我推着光纤手推车,走向主展厅后台控制区。计划很简单:在问答环节,当他邀请观众"体验"真愈锁的模拟效果时,用林渊制造的低温延迟,把记忆共鸣的数据包植入量子投影流,让全场数千人"亲身体验"一个被折叠者的人生——不是攻击,是展示,是让他精心构建的"完美"叙事出现裂缝。

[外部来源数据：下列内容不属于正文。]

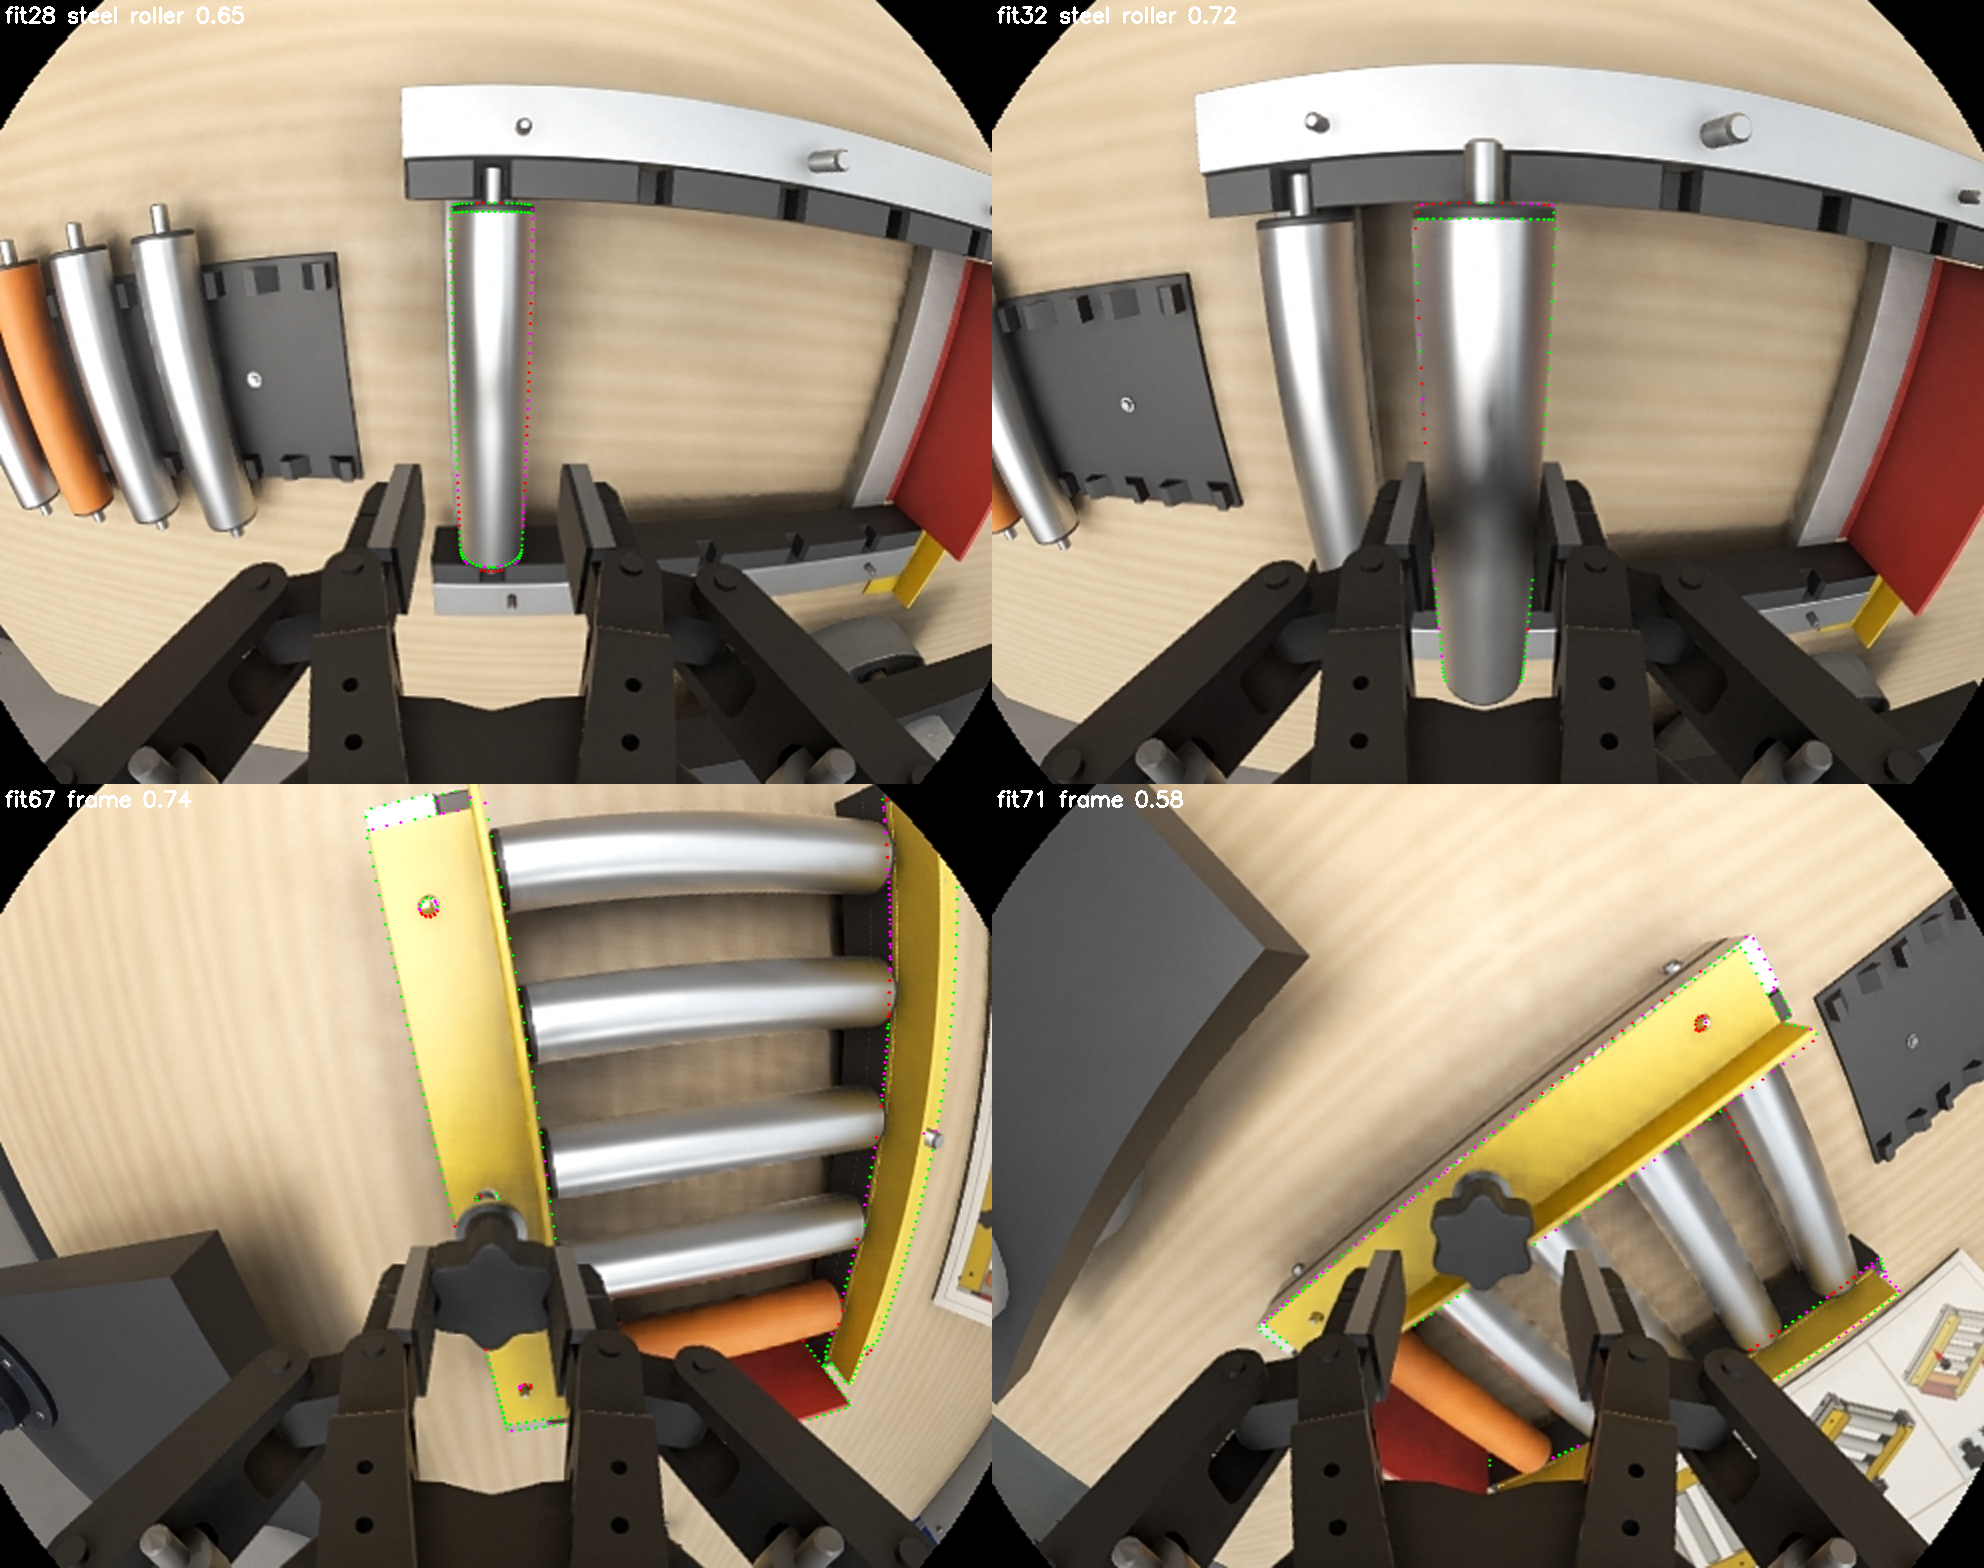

但糖盒突然说:"微澜,有变量。后排有个女孩,生物电信号和你高度同步,不是观众,是备用样本——WL-001的备份系列,编号WL-001-B,比你晚三个月出生,从未激活。"
我的手停在控制台前。回头,穿过人群缝隙,看到后排角落里坐着一个瘦小身影——和我相似的眉眼,但更苍白,更安静,像一件被精心保存但从未使用的瓷器。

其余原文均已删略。